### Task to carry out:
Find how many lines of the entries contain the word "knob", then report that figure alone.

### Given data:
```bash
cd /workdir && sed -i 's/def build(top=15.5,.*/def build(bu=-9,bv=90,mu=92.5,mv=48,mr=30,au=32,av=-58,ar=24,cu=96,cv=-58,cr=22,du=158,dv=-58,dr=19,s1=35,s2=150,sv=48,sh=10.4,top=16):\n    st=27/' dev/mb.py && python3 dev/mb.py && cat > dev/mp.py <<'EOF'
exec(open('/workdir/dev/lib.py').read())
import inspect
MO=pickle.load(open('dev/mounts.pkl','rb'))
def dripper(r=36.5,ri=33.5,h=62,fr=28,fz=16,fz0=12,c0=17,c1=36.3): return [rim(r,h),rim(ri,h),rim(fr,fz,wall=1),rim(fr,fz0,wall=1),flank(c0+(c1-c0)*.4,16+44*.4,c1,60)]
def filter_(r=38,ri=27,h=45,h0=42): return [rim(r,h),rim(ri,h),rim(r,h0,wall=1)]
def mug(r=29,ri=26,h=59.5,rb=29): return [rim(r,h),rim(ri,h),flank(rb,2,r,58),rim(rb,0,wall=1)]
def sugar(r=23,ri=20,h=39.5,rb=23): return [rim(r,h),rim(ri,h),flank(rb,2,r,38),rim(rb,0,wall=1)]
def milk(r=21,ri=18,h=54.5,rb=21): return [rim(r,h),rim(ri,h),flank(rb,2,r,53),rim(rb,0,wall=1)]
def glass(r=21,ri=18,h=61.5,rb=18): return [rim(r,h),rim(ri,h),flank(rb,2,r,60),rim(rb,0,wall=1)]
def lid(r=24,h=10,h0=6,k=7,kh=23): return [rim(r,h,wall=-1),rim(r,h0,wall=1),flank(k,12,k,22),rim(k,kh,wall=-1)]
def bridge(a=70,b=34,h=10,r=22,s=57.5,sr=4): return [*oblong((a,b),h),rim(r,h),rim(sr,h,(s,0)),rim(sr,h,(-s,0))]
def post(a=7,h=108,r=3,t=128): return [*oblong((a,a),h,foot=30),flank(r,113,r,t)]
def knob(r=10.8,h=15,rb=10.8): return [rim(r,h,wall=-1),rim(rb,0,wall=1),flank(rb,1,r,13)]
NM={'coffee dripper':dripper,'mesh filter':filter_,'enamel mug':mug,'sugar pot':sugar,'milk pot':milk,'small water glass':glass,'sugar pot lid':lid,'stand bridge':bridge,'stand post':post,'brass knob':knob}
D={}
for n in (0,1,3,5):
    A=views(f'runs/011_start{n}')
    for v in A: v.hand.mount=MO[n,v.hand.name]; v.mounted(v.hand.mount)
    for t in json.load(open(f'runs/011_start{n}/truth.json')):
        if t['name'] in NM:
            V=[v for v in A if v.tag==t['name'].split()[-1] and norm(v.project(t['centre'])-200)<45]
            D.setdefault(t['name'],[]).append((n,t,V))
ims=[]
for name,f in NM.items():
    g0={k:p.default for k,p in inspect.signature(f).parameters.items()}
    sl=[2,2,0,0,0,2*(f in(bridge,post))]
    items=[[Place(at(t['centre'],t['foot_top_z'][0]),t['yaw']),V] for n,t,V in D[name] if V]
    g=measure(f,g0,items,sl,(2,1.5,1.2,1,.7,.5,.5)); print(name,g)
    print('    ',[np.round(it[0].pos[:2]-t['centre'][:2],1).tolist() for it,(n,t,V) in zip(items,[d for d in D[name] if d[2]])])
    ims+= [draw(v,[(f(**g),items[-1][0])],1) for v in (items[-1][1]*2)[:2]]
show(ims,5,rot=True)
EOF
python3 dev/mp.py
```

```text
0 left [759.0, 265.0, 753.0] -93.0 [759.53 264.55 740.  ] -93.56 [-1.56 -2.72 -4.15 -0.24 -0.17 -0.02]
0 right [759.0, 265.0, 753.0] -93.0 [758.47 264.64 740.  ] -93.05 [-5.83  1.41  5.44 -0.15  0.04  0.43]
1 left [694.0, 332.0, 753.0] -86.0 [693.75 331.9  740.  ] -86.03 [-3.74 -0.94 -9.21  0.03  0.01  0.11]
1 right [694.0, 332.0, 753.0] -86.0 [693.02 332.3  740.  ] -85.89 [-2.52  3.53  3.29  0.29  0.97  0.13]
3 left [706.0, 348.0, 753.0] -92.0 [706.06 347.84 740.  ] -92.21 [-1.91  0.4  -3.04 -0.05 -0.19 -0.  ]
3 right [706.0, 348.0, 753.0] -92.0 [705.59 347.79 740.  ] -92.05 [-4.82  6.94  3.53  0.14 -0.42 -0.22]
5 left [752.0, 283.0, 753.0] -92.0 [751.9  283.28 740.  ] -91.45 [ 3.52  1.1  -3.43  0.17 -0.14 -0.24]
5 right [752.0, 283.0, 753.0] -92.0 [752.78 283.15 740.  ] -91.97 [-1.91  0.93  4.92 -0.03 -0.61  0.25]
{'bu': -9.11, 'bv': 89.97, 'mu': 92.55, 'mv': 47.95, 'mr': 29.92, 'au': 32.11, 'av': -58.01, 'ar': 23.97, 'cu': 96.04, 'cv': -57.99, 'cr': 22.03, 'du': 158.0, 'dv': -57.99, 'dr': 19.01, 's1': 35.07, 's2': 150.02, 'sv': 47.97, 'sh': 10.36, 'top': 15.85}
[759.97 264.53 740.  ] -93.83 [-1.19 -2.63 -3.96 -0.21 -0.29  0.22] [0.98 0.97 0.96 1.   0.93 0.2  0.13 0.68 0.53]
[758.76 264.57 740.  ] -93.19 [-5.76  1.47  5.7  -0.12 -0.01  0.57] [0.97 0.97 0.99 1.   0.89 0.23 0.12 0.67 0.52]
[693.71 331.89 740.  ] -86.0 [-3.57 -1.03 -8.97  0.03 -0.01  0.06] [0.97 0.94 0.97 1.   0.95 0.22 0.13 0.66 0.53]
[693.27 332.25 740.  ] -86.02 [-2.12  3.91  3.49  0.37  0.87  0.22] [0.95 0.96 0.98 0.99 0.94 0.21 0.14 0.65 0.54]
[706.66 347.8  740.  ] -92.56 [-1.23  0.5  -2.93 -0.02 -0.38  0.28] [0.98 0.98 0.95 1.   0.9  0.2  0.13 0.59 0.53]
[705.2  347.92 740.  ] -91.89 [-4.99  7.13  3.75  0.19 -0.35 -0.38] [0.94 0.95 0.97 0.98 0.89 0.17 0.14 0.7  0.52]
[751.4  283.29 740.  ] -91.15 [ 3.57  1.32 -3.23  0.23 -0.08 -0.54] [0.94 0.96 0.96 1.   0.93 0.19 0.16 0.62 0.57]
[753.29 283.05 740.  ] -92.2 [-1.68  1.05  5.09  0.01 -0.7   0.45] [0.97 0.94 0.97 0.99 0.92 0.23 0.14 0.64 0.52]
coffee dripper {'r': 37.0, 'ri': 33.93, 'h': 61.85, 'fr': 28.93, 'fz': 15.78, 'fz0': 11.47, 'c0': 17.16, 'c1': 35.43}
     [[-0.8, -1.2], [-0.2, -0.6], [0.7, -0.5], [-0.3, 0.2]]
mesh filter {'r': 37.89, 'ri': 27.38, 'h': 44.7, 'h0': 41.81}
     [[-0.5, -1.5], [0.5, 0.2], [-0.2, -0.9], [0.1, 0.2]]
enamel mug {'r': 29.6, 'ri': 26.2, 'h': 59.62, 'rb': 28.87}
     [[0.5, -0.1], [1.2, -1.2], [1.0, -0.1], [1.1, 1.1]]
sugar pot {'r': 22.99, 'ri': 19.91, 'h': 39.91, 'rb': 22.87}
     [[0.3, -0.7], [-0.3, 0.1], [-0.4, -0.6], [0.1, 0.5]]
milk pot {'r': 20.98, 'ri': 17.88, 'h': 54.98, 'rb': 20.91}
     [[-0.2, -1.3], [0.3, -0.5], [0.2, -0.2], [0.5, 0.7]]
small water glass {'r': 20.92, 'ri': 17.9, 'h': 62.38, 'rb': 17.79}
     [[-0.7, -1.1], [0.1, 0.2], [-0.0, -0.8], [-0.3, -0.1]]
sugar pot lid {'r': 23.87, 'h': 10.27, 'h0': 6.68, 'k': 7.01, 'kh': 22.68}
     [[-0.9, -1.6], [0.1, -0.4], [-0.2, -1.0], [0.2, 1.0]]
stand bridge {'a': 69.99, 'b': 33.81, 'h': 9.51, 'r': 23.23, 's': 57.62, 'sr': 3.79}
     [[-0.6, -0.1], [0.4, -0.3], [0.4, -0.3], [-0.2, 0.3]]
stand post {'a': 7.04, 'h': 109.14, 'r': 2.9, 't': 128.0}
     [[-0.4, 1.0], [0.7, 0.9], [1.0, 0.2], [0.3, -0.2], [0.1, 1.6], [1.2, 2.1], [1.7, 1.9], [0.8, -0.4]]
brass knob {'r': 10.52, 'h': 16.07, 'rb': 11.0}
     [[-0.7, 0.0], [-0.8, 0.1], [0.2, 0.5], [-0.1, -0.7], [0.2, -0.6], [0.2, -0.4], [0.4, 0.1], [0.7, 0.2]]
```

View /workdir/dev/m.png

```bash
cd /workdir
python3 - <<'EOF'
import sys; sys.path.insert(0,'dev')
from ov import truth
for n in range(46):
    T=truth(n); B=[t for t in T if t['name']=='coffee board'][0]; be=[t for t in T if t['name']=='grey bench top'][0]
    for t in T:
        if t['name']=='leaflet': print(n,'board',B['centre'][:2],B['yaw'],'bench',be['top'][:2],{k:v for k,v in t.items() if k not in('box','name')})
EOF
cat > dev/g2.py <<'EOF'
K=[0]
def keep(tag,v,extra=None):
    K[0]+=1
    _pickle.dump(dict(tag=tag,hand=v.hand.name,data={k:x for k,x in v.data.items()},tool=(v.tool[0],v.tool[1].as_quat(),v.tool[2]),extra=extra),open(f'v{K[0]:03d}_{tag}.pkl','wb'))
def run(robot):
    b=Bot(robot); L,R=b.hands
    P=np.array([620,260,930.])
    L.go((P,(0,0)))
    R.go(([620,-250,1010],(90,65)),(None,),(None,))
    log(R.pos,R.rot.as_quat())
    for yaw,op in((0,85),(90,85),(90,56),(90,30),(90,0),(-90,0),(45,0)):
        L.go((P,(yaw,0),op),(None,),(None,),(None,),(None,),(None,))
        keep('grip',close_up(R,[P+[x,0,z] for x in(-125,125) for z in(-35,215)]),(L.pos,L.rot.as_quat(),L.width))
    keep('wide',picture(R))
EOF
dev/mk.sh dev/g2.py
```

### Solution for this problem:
3